As if validating the model's judgment, gold prices, resonating with both macro logic and technicals, launched a smooth, powerful uptrend. Prices consecutively broke through key resistance levels, pullbacks were shallow and fleeting, then attacks upward resumed with even fiercer force. The model's gold‑long position floating profits expanded continuously, like a rolling snowball, pushing the entire fund's equity curve to ascend at a breathtaking steep slope, head high, upward, ever upward!

The strength of capital, within this torrent of trend, grew visibly and rapidly, reaching an unprecedented new height. Mozi's financial empire, in this macro‑bestowed opportunity, became larger, more bloated, and… more conspicuous.

Yet behind this glorious victory, no trace of joy could be seen in Mozi's deep eyes; instead, a flash of vigilance graver than before passed through. He clearly observed that, within gold market's trend, aside from the mainstream capital his model followed, those previously faintly visible, anonymous, coordinated counterparty positions had not been forced back or swallowed by this strong rally; rather, as if using the trend as cover, they continued their layout around his core holdings and related derivative markets—more covertly, more patiently.
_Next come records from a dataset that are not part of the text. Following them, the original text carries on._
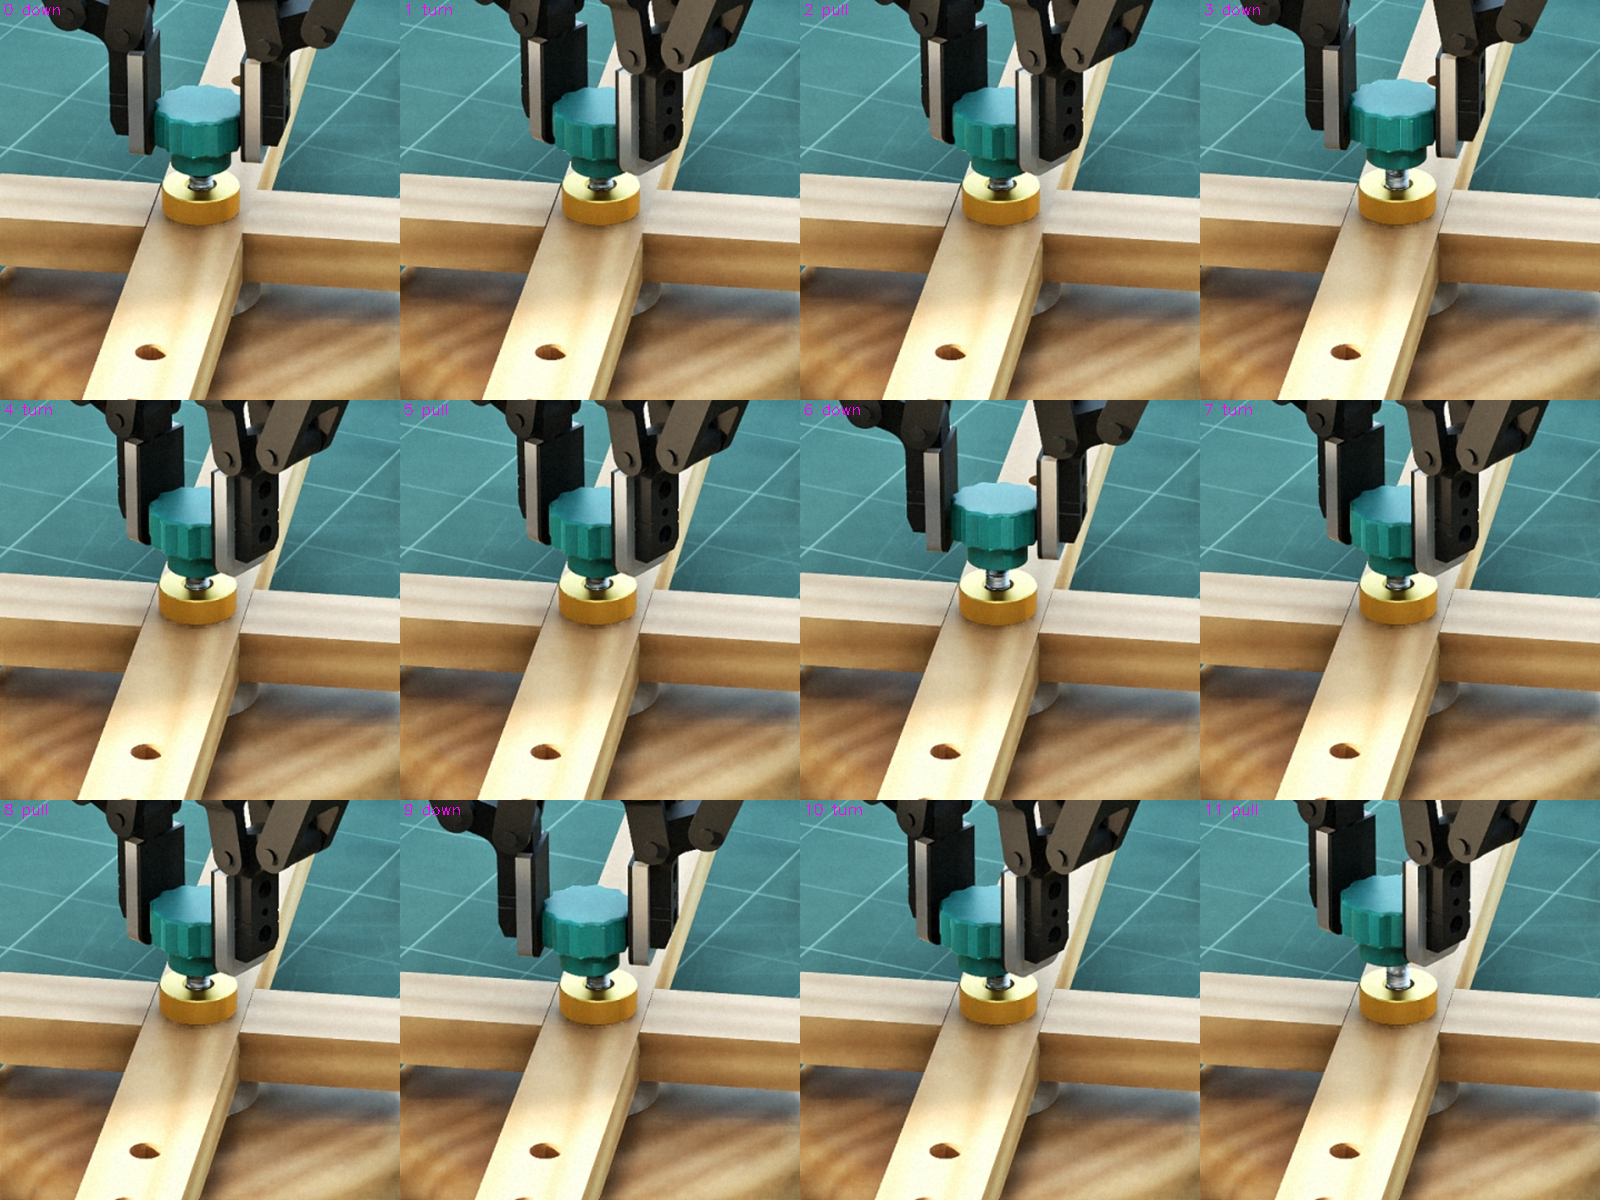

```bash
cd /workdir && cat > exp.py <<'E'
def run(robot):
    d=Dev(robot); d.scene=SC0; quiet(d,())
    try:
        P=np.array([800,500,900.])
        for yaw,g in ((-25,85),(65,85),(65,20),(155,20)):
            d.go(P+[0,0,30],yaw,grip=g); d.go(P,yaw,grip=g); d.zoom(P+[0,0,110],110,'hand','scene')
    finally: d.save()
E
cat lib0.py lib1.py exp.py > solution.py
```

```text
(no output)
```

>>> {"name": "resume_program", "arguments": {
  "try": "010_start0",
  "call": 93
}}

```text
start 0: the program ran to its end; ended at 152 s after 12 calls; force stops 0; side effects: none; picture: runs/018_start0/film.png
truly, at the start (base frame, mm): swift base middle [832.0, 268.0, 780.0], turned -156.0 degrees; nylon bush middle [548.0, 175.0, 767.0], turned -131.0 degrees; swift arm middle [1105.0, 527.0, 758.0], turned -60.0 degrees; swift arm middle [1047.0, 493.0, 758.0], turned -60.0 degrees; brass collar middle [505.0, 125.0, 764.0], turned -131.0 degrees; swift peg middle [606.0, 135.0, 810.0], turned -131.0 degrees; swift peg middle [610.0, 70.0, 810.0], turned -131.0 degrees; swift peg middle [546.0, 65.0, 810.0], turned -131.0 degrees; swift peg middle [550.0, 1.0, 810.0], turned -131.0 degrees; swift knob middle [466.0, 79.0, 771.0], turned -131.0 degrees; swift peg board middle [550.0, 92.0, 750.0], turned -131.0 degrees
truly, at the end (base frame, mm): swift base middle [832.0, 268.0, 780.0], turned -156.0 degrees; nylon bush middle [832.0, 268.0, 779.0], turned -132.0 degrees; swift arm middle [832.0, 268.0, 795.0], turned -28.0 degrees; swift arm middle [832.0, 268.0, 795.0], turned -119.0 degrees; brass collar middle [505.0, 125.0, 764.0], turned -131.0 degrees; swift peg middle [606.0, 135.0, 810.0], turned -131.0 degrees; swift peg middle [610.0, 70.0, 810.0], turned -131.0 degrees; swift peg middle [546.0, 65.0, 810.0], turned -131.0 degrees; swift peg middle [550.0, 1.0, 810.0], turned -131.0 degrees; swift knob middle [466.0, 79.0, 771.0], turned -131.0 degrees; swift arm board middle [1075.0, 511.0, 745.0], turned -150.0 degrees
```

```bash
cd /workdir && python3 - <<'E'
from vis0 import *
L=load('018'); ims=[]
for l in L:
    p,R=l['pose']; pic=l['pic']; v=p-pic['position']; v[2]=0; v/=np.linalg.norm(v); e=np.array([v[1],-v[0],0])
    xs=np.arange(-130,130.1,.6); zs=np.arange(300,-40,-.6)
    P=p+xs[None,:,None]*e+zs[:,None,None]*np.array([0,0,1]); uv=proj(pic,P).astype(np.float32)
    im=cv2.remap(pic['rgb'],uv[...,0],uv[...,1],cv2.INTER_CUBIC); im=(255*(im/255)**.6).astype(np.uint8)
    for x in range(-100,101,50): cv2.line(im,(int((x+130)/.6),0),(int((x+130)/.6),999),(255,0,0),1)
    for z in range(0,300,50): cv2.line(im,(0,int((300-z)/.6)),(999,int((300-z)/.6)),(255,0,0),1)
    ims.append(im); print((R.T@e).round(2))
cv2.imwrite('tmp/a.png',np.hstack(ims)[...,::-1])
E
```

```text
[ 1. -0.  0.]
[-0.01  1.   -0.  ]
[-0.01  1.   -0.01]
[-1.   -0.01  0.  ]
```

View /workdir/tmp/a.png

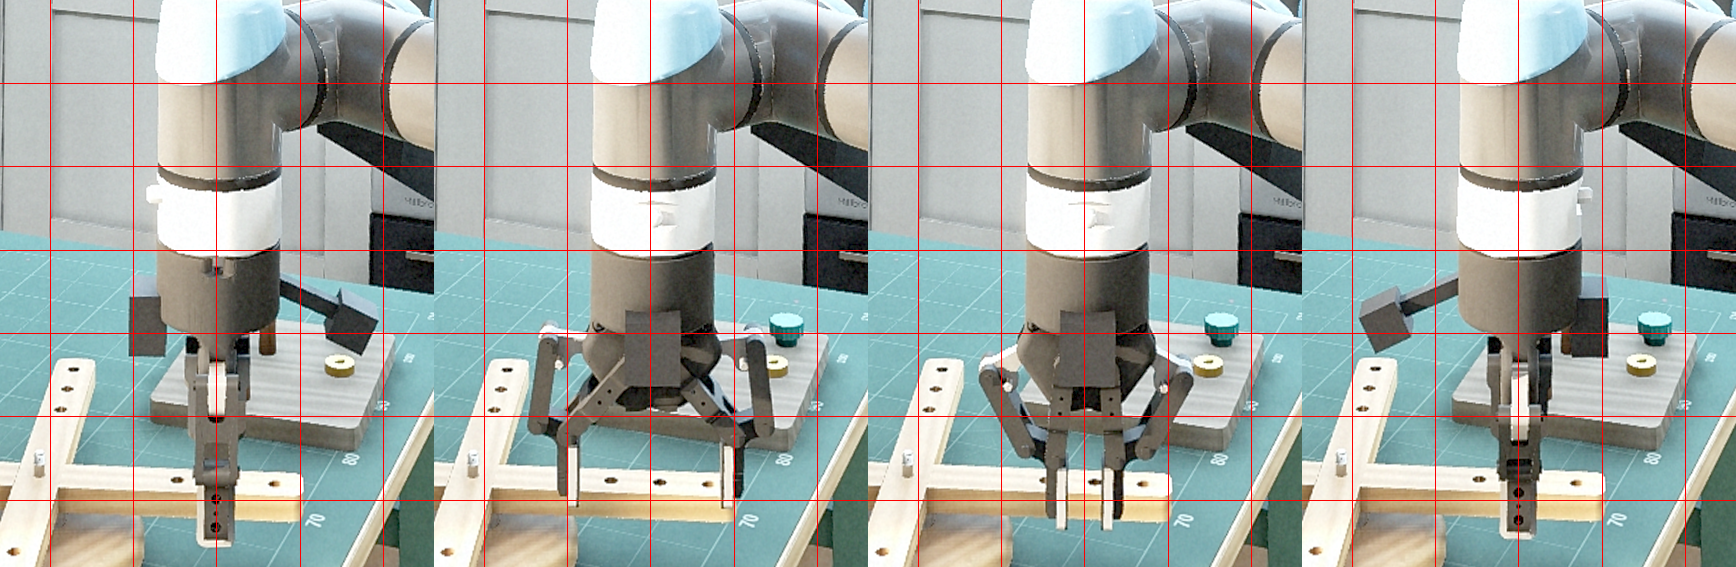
The cutting edge of trends had brought him enormous gains, but also, like a searchlight, exposed him and his massive capital bulk more clearly in the crosshairs of hidden snipers. He knew this silent war was far from over; indeed, because of this great triumph, it might even advance prematurely into the next, more brutal phase. He had enjoyed the trend's gift; now he must prepare to meet the even fiercer counter‑attack that would follow. Beneath the feast of capital, the undercurrents grew ever more turbulent.